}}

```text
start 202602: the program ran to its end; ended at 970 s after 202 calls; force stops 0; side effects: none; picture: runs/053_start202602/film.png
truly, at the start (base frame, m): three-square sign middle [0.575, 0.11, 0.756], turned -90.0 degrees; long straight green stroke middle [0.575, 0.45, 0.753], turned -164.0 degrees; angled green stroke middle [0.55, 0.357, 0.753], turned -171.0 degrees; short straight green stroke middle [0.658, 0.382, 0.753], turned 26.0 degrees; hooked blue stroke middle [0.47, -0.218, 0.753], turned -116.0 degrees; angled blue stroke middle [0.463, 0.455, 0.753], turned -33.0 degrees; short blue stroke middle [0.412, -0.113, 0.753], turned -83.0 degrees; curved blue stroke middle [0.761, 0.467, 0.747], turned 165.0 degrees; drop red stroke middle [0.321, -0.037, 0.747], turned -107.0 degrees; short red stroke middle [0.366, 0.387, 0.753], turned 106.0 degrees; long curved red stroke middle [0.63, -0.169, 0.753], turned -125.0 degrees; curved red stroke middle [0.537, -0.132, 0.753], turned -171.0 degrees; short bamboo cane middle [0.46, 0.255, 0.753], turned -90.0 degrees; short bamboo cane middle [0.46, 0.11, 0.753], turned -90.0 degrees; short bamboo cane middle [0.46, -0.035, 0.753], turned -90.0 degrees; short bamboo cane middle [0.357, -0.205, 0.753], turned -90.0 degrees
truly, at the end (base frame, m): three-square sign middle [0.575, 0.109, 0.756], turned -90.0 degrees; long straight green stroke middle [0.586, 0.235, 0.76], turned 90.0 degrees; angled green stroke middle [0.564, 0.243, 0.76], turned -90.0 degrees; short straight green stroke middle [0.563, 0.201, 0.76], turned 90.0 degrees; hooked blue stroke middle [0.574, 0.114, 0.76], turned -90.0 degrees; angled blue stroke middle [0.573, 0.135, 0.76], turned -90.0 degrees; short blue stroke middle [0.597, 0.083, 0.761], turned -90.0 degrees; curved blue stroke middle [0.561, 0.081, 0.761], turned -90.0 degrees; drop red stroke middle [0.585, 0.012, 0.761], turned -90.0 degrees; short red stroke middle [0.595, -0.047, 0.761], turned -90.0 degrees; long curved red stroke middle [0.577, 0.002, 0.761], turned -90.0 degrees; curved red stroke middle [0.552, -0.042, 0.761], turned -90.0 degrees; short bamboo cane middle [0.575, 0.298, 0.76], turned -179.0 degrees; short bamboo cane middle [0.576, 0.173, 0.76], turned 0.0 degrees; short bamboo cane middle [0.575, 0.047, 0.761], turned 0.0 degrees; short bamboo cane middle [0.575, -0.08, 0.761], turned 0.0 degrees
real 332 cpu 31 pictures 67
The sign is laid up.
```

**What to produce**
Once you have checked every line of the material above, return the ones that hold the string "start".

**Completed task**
start 202602: the program ran to its end; ended at 970 s after 202 calls; force stops 0; side effects: none; picture: runs/053_start202602/film.png
truly, at the start (base frame, m): three-square sign middle [0.575, 0.11, 0.756], turned -90.0 degrees; long straight green stroke middle [0.575, 0.45, 0.753], turned -164.0 degrees; angled green stroke middle [0.55, 0.357, 0.753], turned -171.0 degrees; short straight green stroke middle [0.658, 0.382, 0.753], turned 26.0 degrees; hooked blue stroke middle [0.47, -0.218, 0.753], turned -116.0 degrees; angled blue stroke middle [0.463, 0.455, 0.753], turned -33.0 degrees; short blue stroke middle [0.412, -0.113, 0.753], turned -83.0 degrees; curved blue stroke middle [0.761, 0.467, 0.747], turned 165.0 degrees; drop red stroke middle [0.321, -0.037, 0.747], turned -107.0 degrees; short red stroke middle [0.366, 0.387, 0.753], turned 106.0 degrees; long curved red stroke middle [0.63, -0.169, 0.753], turned -125.0 degrees; curved red stroke middle [0.537, -0.132, 0.753], turned -171.0 degrees; short bamboo cane middle [0.46, 0.255, 0.753], turned -90.0 degrees; short bamboo cane middle [0.46, 0.11, 0.753], turned -90.0 degrees; short bamboo cane middle [0.46, -0.035, 0.753], turned -90.0 degrees; short bamboo cane middle [0.357, -0.205, 0.753], turned -90.0 degrees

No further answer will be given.